So, you are slurping the whole file as a scalar and matching against that. The problem with that is, you have effectively told perl that there are no such things as lines, so $. isn't going to help. It will always be 1.
The only thought that comes to mind is build an index to the relate newlines to byte positions. Then use @+ (See perlvar) to get the byte positions at which each element of your array of captures was found and look these up in the index to convert the byte positions back to line positions.
Not nice, but it would work.
Examine what is said, not who speaks.
"Efficiency is intelligent laziness." -David Dunham
"When I'm working on a problem, I never think about beauty. I think only how to solve the problem. But when I have finished, if the solution is not beautiful, I know it is wrong." -Richard Buckminster Fuller
| [reply] |
I guessed you were using undef $/.
I found a working solution, though incomplete.
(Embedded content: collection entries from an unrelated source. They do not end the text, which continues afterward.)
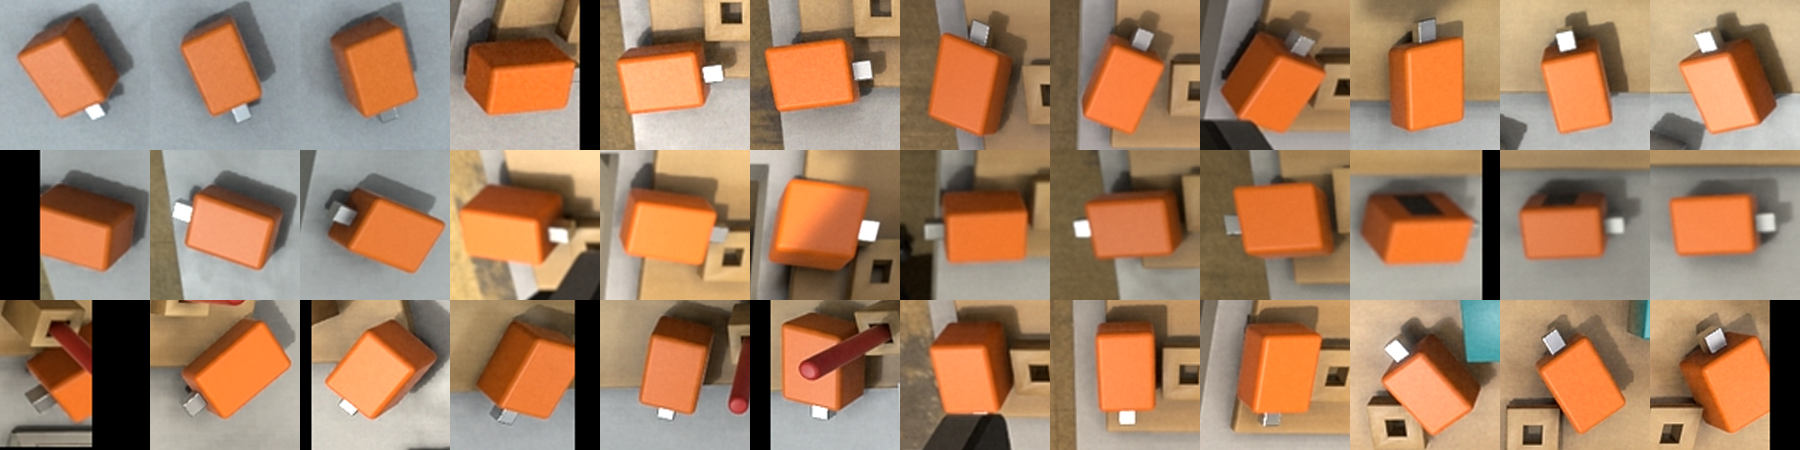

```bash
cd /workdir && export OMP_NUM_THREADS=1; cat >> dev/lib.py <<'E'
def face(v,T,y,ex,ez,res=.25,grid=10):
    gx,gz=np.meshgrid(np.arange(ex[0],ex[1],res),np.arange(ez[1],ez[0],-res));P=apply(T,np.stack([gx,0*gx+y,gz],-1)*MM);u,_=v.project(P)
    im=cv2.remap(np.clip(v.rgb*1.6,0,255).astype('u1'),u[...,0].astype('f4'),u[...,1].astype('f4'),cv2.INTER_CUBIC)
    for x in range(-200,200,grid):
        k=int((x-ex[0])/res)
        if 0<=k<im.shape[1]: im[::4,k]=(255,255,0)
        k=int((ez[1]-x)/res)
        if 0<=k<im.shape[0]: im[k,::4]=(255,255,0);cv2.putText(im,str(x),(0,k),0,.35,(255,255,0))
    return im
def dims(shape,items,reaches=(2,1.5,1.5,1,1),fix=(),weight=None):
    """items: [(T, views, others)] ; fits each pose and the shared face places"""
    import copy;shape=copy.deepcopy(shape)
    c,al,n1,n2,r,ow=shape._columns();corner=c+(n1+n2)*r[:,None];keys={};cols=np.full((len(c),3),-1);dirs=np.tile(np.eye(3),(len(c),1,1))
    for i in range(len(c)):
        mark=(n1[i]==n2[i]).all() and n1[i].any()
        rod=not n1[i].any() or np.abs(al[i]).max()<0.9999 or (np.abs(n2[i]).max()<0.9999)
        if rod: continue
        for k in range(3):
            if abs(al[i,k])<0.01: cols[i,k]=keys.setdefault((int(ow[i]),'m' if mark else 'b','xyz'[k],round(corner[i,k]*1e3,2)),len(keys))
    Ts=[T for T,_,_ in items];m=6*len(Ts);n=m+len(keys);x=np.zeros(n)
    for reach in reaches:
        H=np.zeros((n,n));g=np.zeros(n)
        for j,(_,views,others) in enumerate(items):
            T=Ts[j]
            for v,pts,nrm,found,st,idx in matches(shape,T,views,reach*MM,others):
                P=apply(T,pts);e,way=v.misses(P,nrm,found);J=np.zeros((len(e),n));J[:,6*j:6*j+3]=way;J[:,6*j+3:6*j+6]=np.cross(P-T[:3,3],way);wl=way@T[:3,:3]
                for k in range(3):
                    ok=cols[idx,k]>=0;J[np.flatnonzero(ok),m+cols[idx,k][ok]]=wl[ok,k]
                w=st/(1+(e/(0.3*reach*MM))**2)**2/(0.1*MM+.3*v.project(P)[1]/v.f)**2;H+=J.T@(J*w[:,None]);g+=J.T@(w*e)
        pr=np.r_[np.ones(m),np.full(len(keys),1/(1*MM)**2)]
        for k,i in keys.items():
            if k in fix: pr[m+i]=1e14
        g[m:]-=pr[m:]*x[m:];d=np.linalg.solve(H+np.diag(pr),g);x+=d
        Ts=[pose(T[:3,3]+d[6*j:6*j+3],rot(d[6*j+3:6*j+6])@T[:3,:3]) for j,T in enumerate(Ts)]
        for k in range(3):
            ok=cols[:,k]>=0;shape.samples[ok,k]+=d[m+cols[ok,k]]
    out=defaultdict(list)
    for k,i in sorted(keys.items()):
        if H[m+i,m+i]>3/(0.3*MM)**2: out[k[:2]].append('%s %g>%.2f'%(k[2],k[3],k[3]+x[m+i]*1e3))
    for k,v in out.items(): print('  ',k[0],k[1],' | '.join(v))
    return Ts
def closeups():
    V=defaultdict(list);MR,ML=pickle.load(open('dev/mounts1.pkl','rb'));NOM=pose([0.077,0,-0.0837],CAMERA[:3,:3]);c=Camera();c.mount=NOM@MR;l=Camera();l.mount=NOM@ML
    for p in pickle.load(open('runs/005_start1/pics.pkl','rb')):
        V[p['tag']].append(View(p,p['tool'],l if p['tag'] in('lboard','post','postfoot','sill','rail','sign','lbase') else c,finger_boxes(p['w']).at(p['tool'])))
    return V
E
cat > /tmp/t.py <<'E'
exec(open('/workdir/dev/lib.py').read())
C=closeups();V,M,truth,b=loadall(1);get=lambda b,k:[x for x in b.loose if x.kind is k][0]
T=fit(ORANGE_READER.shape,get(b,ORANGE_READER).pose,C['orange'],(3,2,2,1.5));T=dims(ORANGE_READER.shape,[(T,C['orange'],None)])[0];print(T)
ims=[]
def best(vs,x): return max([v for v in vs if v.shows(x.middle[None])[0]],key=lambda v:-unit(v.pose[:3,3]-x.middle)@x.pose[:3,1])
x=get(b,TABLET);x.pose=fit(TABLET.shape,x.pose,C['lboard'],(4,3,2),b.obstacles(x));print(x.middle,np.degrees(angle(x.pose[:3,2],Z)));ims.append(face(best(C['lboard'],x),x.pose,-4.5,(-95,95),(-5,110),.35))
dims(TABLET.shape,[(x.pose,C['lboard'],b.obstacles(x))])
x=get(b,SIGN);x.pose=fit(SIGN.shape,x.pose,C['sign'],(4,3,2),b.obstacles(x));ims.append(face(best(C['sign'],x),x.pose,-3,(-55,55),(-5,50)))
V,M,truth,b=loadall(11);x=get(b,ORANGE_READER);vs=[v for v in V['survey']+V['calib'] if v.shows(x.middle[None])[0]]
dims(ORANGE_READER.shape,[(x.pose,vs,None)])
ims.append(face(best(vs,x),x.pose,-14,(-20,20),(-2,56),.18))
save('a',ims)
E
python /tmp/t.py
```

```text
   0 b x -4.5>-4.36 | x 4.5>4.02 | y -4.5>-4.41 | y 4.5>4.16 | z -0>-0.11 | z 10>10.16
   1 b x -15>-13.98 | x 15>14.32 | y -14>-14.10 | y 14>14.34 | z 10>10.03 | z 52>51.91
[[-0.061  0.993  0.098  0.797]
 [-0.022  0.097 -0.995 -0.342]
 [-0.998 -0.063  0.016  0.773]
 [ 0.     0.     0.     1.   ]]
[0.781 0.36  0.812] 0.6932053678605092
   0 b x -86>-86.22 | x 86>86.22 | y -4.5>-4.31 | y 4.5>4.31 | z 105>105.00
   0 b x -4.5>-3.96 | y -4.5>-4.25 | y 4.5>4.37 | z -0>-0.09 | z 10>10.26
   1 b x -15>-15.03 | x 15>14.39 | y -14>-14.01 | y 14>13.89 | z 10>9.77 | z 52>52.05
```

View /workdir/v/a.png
I'm not sure what the last few lines of your regex do. I'm guessing it also finds all quoted strings in the text. You can modify this to work for that case too.
my $match;
my $line;
while(<F>) {
if(m{/\*} .. m{\*/}) {
## single line
if(m{(/\*.*?\*/)}) {
$match = $1;
$line = $.;
$hash{$line} = $match;
#print "Line $line: Got match '$match'\n";
} else {
## multi-line
if( m{(/\*.*)} ) {
## Initial line '/*'
$match = $1 . "\n";
$line = $.; # record this line number
} elsif( m{(.*\*/)} ) {
## Final line '*/'
$match .= $1;
$line = $.;
$hash{$line} = $match;
#print "Line $line: Got match '$match'\n";
$match = undef;
$line = undef;
} else {
# We are between lines, and have no /* or */
$match .= $_;
}
}
} elsif ( m{(//.*)\Z} ) {
$match = $1;
$line = $.;
$hash{$line} = $match;
#print "Line $line: Got match '$match'\n";
}
}
So, this stores the starting line number and comment string in a hash.
Hopefully this gives you an idea of how to process several lines. It's certainly not as nice as the quick and simple grep solution, but grep aggregates all the results together, so you can't get line numbers out of the results.
I did see this in the output of perldoc -f grep
'grep returns aliases into the original list'
so, perhaps you can somehow map back the results into the original array, but I have no idea how.
My ideal solution would be some variant of the grep statement you have, perhaps with a map statement instead of grep, and some nice (linenumber, string) pair returned. Can't seem to find anything that works though.